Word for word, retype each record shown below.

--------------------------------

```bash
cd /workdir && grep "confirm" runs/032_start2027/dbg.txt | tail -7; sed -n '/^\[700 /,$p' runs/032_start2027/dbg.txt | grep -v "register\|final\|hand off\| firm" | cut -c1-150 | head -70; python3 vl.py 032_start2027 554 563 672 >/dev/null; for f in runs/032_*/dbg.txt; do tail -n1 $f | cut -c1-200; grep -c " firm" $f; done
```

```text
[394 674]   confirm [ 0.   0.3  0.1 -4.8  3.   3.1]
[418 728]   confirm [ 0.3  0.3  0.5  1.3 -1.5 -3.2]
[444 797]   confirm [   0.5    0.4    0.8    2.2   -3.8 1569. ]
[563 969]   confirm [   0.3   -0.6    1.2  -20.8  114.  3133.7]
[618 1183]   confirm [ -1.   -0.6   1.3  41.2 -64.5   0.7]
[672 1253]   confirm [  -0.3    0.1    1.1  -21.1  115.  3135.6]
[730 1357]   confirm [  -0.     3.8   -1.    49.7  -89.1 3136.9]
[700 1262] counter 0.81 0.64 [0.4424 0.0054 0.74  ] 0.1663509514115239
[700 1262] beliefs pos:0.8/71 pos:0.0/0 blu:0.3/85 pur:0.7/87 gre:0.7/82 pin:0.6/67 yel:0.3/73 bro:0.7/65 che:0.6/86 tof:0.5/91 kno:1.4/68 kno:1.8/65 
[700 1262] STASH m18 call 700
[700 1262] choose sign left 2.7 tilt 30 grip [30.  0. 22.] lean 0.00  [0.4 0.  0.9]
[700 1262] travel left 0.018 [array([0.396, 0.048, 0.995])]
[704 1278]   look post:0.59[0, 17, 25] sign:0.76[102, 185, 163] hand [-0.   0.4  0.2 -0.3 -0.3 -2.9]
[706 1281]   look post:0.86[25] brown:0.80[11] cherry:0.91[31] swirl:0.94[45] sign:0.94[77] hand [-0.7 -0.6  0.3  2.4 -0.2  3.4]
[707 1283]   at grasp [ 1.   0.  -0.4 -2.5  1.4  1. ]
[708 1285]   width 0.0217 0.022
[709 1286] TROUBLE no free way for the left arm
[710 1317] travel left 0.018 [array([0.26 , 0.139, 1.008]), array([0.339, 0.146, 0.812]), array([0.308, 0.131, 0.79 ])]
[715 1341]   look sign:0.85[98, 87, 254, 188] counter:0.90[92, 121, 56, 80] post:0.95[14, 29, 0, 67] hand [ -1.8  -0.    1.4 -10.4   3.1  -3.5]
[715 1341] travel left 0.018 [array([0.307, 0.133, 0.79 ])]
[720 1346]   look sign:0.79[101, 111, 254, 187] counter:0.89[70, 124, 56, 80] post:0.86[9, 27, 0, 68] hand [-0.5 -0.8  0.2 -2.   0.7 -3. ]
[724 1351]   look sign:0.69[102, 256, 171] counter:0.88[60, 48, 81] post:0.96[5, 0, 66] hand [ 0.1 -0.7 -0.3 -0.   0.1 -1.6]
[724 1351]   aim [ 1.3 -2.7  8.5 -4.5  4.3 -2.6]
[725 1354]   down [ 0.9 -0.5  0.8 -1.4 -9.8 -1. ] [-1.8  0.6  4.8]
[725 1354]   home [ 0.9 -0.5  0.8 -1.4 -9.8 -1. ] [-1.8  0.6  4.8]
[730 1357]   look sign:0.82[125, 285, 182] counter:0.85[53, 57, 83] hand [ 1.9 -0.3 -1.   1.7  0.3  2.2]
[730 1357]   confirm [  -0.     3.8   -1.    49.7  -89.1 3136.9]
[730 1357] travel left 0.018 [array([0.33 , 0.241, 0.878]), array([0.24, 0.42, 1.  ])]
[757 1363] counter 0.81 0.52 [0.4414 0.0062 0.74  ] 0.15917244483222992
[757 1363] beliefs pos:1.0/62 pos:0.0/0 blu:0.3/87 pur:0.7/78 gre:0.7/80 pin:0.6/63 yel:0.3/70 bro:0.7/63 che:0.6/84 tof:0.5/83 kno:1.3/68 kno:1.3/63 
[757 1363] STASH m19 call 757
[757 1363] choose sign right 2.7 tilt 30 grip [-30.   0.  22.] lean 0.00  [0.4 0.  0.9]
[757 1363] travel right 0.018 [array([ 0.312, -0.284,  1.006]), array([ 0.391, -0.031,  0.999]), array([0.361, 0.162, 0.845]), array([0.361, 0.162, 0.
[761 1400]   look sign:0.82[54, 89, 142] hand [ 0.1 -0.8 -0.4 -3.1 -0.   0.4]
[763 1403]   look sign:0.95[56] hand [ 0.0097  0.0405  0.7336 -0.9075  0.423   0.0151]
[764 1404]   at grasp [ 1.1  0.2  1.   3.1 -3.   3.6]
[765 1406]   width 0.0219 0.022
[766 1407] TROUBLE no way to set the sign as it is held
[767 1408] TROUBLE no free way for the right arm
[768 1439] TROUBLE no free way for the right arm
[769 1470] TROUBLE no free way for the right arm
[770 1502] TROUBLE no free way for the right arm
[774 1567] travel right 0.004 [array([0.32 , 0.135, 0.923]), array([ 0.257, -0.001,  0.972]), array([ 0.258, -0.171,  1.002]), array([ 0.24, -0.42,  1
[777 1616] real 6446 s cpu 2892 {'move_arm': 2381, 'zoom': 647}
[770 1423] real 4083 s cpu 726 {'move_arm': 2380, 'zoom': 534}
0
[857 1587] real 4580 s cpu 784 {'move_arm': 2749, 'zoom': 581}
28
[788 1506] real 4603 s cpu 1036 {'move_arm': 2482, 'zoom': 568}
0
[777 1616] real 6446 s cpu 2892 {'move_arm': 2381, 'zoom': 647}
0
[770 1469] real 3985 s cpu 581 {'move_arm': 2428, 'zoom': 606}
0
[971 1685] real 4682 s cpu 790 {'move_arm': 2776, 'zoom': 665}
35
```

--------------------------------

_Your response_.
```bash
cd /workdir && grep "confirm" runs/032_start2027/dbg.txt | tail -7; sed -n '/^\[700 /,$p' runs/032_start2027/dbg.txt | grep -v "register\|final\|hand off\| firm" | cut -c1-150 | head -70; python3 vl.py 032_start2027 554 563 672 >/dev/null; for f in runs/032_*/dbg.txt; do tail -n1 $f | cut -c1-200; grep -c " firm" $f; done
```

```text
[394 674]   confirm [ 0.   0.3  0.1 -4.8  3.   3.1]
[418 728]   confirm [ 0.3  0.3  0.5  1.3 -1.5 -3.2]
[444 797]   confirm [   0.5    0.4    0.8    2.2   -3.8 1569. ]
[563 969]   confirm [   0.3   -0.6    1.2  -20.8  114.  3133.7]
[618 1183]   confirm [ -1.   -0.6   1.3  41.2 -64.5   0.7]
[672 1253]   confirm [  -0.3    0.1    1.1  -21.1  115.  3135.6]
[730 1357]   confirm [  -0.     3.8   -1.    49.7  -89.1 3136.9]
[700 1262] counter 0.81 0.64 [0.4424 0.0054 0.74  ] 0.1663509514115239
[700 1262] beliefs pos:0.8/71 pos:0.0/0 blu:0.3/85 pur:0.7/87 gre:0.7/82 pin:0.6/67 yel:0.3/73 bro:0.7/65 che:0.6/86 tof:0.5/91 kno:1.4/68 kno:1.8/65 
[700 1262] STASH m18 call 700
[700 1262] choose sign left 2.7 tilt 30 grip [30.  0. 22.] lean 0.00  [0.4 0.  0.9]
[700 1262] travel left 0.018 [array([0.396, 0.048, 0.995])]
[704 1278]   look post:0.59[0, 17, 25] sign:0.76[102, 185, 163] hand [-0.   0.4  0.2 -0.3 -0.3 -2.9]
[706 1281]   look post:0.86[25] brown:0.80[11] cherry:0.91[31] swirl:0.94[45] sign:0.94[77] hand [-0.7 -0.6  0.3  2.4 -0.2  3.4]
[707 1283]   at grasp [ 1.   0.  -0.4 -2.5  1.4  1. ]
[708 1285]   width 0.0217 0.022
[709 1286] TROUBLE no free way for the left arm
[710 1317] travel left 0.018 [array([0.26 , 0.139, 1.008]), array([0.339, 0.146, 0.812]), array([0.308, 0.131, 0.79 ])]
[715 1341]   look sign:0.85[98, 87, 254, 188] counter:0.90[92, 121, 56, 80] post:0.95[14, 29, 0, 67] hand [ -1.8  -0.    1.4 -10.4   3.1  -3.5]
[715 1341] travel left 0.018 [array([0.307, 0.133, 0.79 ])]
[720 1346]   look sign:0.79[101, 111, 254, 187] counter:0.89[70, 124, 56, 80] post:0.86[9, 27, 0, 68] hand [-0.5 -0.8  0.2 -2.   0.7 -3. ]
[724 1351]   look sign:0.69[102, 256, 171] counter:0.88[60, 48, 81] post:0.96[5, 0, 66] hand [ 0.1 -0.7 -0.3 -0.   0.1 -1.6]
[724 1351]   aim [ 1.3 -2.7  8.5 -4.5  4.3 -2.6]
[725 1354]   down [ 0.9 -0.5  0.8 -1.4 -9.8 -1. ] [-1.8  0.6  4.8]
[725 1354]   home [ 0.9 -0.5  0.8 -1.4 -9.8 -1. ] [-1.8  0.6  4.8]
[730 1357]   look sign:0.82[125, 285, 182] counter:0.85[53, 57, 83] hand [ 1.9 -0.3 -1.   1.7  0.3  2.2]
[730 1357]   confirm [  -0.     3.8   -1.    49.7  -89.1 3136.9]
[730 1357] travel left 0.018 [array([0.33 , 0.241, 0.878]), array([0.24, 0.42, 1.  ])]
[757 1363] counter 0.81 0.52 [0.4414 0.0062 0.74  ] 0.15917244483222992
[757 1363] beliefs pos:1.0/62 pos:0.0/0 blu:0.3/87 pur:0.7/78 gre:0.7/80 pin:0.6/63 yel:0.3/70 bro:0.7/63 che:0.6/84 tof:0.5/83 kno:1.3/68 kno:1.3/63 
[757 1363] STASH m19 call 757
[757 1363] choose sign right 2.7 tilt 30 grip [-30.   0.  22.] lean 0.00  [0.4 0.  0.9]
[757 1363] travel right 0.018 [array([ 0.312, -0.284,  1.006]), array([ 0.391, -0.031,  0.999]), array([0.361, 0.162, 0.845]), array([0.361, 0.162, 0.
[761 1400]   look sign:0.82[54, 89, 142] hand [ 0.1 -0.8 -0.4 -3.1 -0.   0.4]
[763 1403]   look sign:0.95[56] hand [ 0.0097  0.0405  0.7336 -0.9075  0.423   0.0151]
[764 1404]   at grasp [ 1.1  0.2  1.   3.1 -3.   3.6]
[765 1406]   width 0.0219 0.022
[766 1407] TROUBLE no way to set the sign as it is held
[767 1408] TROUBLE no free way for the right arm
[768 1439] TROUBLE no free way for the right arm
[769 1470] TROUBLE no free way for the right arm
[770 1502] TROUBLE no free way for the right arm
[774 1567] travel right 0.004 [array([0.32 , 0.135, 0.923]), array([ 0.257, -0.001,  0.972]), array([ 0.258, -0.171,  1.002]), array([ 0.24, -0.42,  1
[777 1616] real 6446 s cpu 2892 {'move_arm': 2381, 'zoom': 647}
[770 1423] real 4083 s cpu 726 {'move_arm': 2380, 'zoom': 534}
0
[857 1587] real 4580 s cpu 784 {'move_arm': 2749, 'zoom': 581}
28
[788 1506] real 4603 s cpu 1036 {'move_arm': 2482, 'zoom': 568}
0
[777 1616] real 6446 s cpu 2892 {'move_arm': 2381, 'zoom': 647}
0
[770 1469] real 3985 s cpu 581 {'move_arm': 2428, 'zoom': 606}
0
[971 1685] real 4682 s cpu 790 {'move_arm': 2776, 'zoom': 665}
35
```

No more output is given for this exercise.